Among the possible variables of operation of the electrostatic separator, the electrodes were kept fixed, following the configuration: Ionizing Electrode Angle - 80º, its distance from rotor - 25 cm; Static and Electrode Angle 52,5º, its distance from rotor - 25 cm. The velocity of the grounded roller and voltage used are shown in Table 1.

Table 1 Operating variables applied in the electrostatic separator. 

Sample Roller Velocity (RPM) Voltage (kV)
A1NM 100 20
A2NM 175 20
A3NM 100 35
A4NM 175 35
B1NM 100 20
B2NM 175 20
B3NM 100 35
B4NM 175 35

After the electrostatic separator, two fractions were obtained: conductive (AC, BC) and nonconductive (AMIX, BMIX).

3. Results and discussion

3.1 Granulometric separation

The samples were analyzed chemically after grading for qualitative and quantitative characterization of the metals in the PCBs. The results are shown in Table 2.

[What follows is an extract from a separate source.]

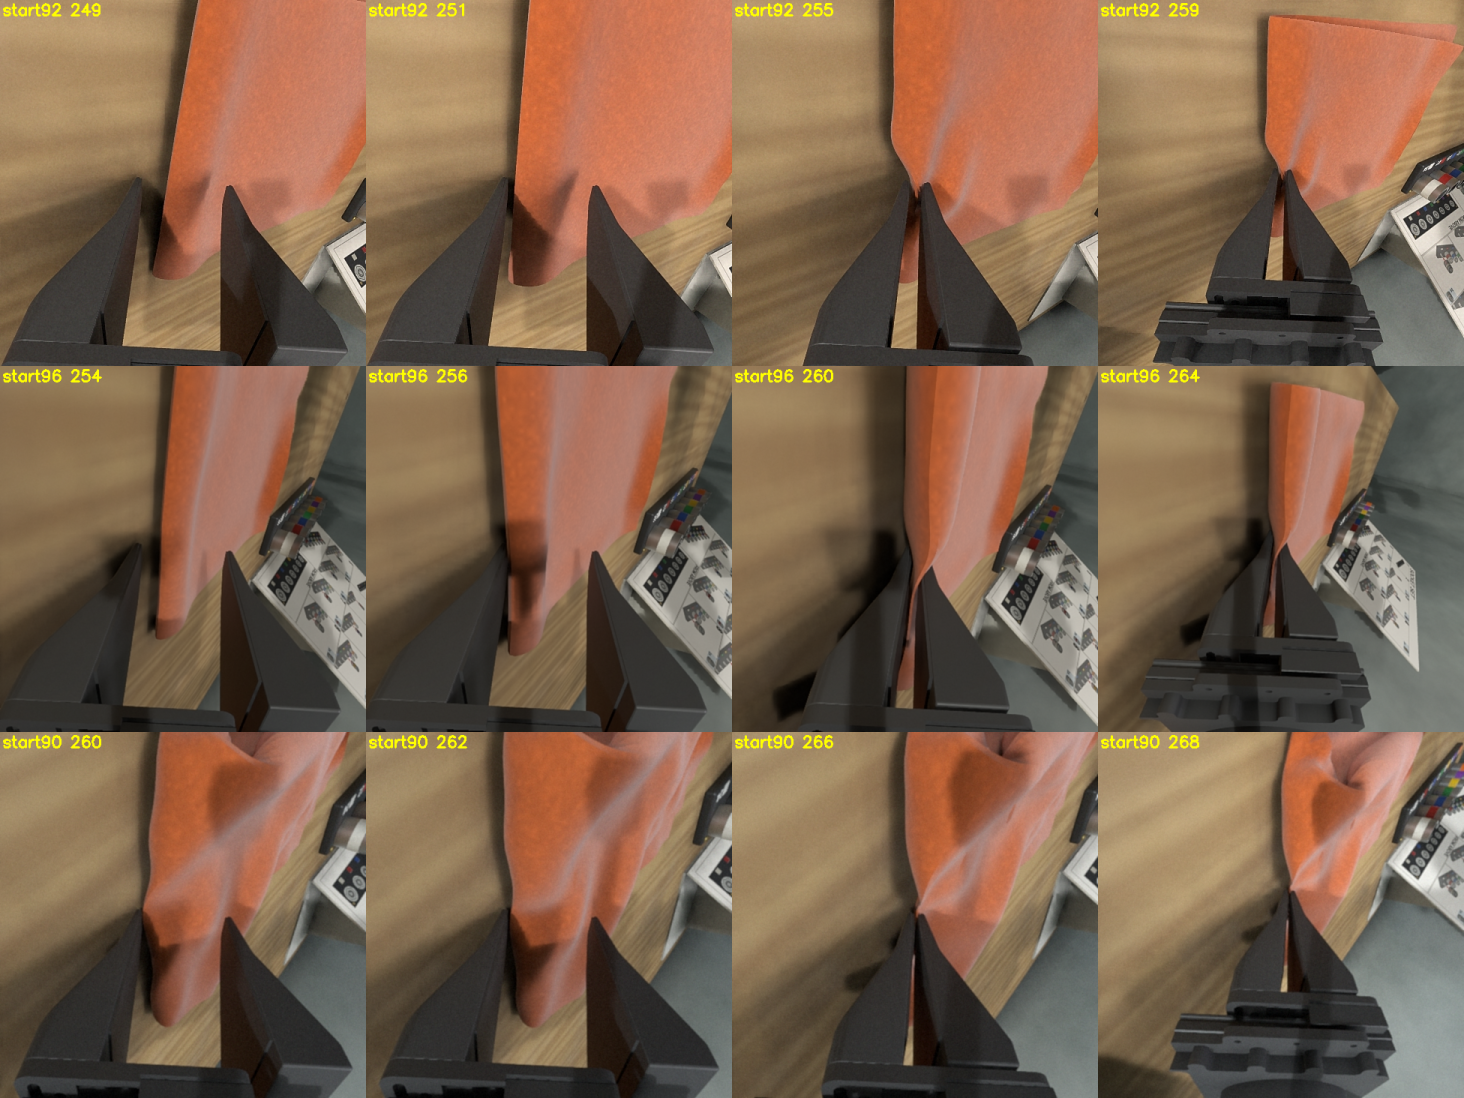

Table 2 PCB characterization from A and B particle size. 

Metal A B
Pb 0.55 0.50
Cu 13.30 19.60
Fe 5.85 1.45
Ni 0.37 0.26
Zn 1.20 1.80

It is important to note the high copper and iron contents found in both fractions. However, in comparison to ores, only the copper content is attractive for recovery from the economic point of view. The A fraction presented 13.3 % and the B, 19.6 % of copper, levels far above the average found in ores, which according to the British Geological Survey (2007) are between 0.2 - 1 %.

The higher concentration of copper in the B fraction in relation to the A fraction is related to the greater difficulty of grinding this metal due to its ductility. In addition, the concentration of lead, which must be taken into account not only for its economic value, but mainly for its harmful effects, should be emphasized if it is disposed of incorrectly.

3.2 Magnetic separation

With the previously separated samples, the magnetic separation was performed. In Figure 2, it is possible to observe the percentage of magnetic and nonmagnetic material in each of the samples.

Figure 2 Mass percent of magnetic and nonmagnetic material of sample. 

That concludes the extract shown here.